Investigations into a mucosal targeted breast cancer vaccine: Fusion of the epithelial mucin 1 antigen to a mucosal carrier peptide and its efficacy in breaking self-antigen tolerance

Most cancer vaccine studies have focused on eliciting a systemic, cellular immune response and have ignored the mucosal and humoral routes. It is plausible that mucosal induction of both cellular and humoral responses will strengthen an anti-tumor immune response. The human epithelial mucin MUC1 is a tumor-associated antigen whose altered glycosylation pattern on tumor cells reveals an immunodominant peptide sequence along its tandem repeat (TR) that has been used as a target for tumor immunotherapy. Two bacterial products with great potential to function as mucosal carriers for subunit vaccines are the B subunits of cholera toxin (CTB) and the Escherichia coli heat labile enterotoxin (LTB). In the present study we evaluated whether a MUC1 TR peptide chemically linked to CTB (CTB-MUC1) and translationally fused to LTB (LTB-MUC1) would break self-antigen tolerance in the transgenic MUC1 tolerant mouse model (MUC1.Tg) via oral or intraperitoneal immunizations.; Oral immunization with the CTB-MUC1 conjugate along with mucosal adjuvants did not break self-antigen tolerance in MUC1.Tg mice, but induced a strong humoral response in wild-type C57BL/6 mice. However, self-antigen tolerance in the MUC1.Tg mouse model was broken after intraperitoneal immunizations with different doses of the CTB-MUC1 conjugate protein alone or co-delivered with CpG oligodeoxynucleotides (ODNs). Importantly, intraperitoneal immunization with CTB-MUC1 and CpG ODNs caused decreased tumor burden when mice were challenged with a mammary tumor cell line that expresses human MUC1.; We further report the production of LTB-MUC1 in a plant expression system.
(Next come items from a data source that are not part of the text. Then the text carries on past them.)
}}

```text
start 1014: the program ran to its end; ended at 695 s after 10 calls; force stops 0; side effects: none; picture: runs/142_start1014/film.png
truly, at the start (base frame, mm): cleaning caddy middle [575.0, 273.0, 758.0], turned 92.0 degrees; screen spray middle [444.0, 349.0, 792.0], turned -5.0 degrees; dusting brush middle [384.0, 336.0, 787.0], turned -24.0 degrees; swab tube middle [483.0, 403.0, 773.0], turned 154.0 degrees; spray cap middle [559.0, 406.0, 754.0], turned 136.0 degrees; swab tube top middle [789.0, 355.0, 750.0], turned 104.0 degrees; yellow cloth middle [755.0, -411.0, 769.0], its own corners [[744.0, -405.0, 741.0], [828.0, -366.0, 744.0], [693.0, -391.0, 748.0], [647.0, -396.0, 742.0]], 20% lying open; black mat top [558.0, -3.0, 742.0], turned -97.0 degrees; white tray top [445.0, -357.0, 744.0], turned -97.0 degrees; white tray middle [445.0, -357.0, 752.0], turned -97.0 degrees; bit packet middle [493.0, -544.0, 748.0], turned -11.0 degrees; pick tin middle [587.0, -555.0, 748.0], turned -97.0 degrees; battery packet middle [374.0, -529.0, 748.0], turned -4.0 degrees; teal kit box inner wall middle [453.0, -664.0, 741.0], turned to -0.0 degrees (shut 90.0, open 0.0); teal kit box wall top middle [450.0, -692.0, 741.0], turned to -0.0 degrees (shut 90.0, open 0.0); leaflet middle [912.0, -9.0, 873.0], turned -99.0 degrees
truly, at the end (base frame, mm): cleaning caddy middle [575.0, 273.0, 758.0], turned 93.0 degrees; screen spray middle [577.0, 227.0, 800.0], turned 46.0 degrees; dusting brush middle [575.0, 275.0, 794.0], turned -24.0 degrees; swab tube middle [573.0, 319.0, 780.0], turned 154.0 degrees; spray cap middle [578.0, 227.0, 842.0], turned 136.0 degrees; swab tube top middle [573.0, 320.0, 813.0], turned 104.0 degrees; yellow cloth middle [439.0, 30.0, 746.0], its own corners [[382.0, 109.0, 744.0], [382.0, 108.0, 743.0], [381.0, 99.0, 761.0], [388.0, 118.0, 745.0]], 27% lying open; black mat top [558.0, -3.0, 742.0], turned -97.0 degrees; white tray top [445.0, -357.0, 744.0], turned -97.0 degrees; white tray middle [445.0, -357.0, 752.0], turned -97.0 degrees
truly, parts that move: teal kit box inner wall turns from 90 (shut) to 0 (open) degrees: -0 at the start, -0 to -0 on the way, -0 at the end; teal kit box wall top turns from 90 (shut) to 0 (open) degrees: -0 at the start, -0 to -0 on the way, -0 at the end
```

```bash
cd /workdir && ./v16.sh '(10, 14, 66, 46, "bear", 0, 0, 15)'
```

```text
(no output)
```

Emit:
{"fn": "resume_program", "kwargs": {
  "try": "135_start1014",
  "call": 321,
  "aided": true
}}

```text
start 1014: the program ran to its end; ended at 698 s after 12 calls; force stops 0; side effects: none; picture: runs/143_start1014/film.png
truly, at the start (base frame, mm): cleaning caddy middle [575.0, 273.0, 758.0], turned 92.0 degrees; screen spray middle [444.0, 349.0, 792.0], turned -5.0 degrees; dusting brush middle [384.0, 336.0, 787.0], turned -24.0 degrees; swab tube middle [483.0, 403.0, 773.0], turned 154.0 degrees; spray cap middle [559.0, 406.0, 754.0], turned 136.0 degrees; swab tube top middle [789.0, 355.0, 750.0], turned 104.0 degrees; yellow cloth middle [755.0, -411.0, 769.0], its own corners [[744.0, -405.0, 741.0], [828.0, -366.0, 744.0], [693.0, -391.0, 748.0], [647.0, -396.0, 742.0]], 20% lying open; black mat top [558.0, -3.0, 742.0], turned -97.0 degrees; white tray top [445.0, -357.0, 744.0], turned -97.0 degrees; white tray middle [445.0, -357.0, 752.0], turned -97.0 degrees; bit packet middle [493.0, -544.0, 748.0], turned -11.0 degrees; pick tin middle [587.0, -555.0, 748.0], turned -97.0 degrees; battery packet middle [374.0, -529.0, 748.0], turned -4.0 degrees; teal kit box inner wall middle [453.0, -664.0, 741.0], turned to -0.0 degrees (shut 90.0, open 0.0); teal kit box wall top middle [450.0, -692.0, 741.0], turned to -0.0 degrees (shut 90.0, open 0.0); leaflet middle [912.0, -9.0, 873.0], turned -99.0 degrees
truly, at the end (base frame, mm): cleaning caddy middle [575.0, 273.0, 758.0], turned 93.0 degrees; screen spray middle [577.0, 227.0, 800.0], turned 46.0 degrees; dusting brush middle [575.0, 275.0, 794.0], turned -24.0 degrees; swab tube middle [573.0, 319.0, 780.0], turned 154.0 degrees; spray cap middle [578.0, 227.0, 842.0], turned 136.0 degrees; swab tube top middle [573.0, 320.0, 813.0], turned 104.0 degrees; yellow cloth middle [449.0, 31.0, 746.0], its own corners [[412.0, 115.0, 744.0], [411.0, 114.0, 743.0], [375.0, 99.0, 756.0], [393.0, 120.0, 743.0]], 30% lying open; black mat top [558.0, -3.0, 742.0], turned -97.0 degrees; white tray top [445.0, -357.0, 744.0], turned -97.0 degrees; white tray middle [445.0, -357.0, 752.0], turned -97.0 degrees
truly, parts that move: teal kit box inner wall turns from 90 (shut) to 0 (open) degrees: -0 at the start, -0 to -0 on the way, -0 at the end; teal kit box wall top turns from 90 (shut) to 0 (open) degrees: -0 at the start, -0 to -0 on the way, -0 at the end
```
We compared LTB-MUC1 expression in stably transformed plants to the magnICON(TM) deconstructed viral vector system and found significant differences in expression level and posttranslational modifications. Plant expression, particularly from the magnICON(TM) transient system, generated glycosylated forms of LTB-MUC1. We tested the magnICON(TM) derived LTB-MUC1 in MUC1.Tg mice and showed reversal of MUC1 self-antigen tolerance after intraperitoneal immunizations. This is the first study to report the expression of a human breast cancer antigen in a plant system and the first report of a plant-made protein breaking self-antigen tolerance in a transgenic mouse model.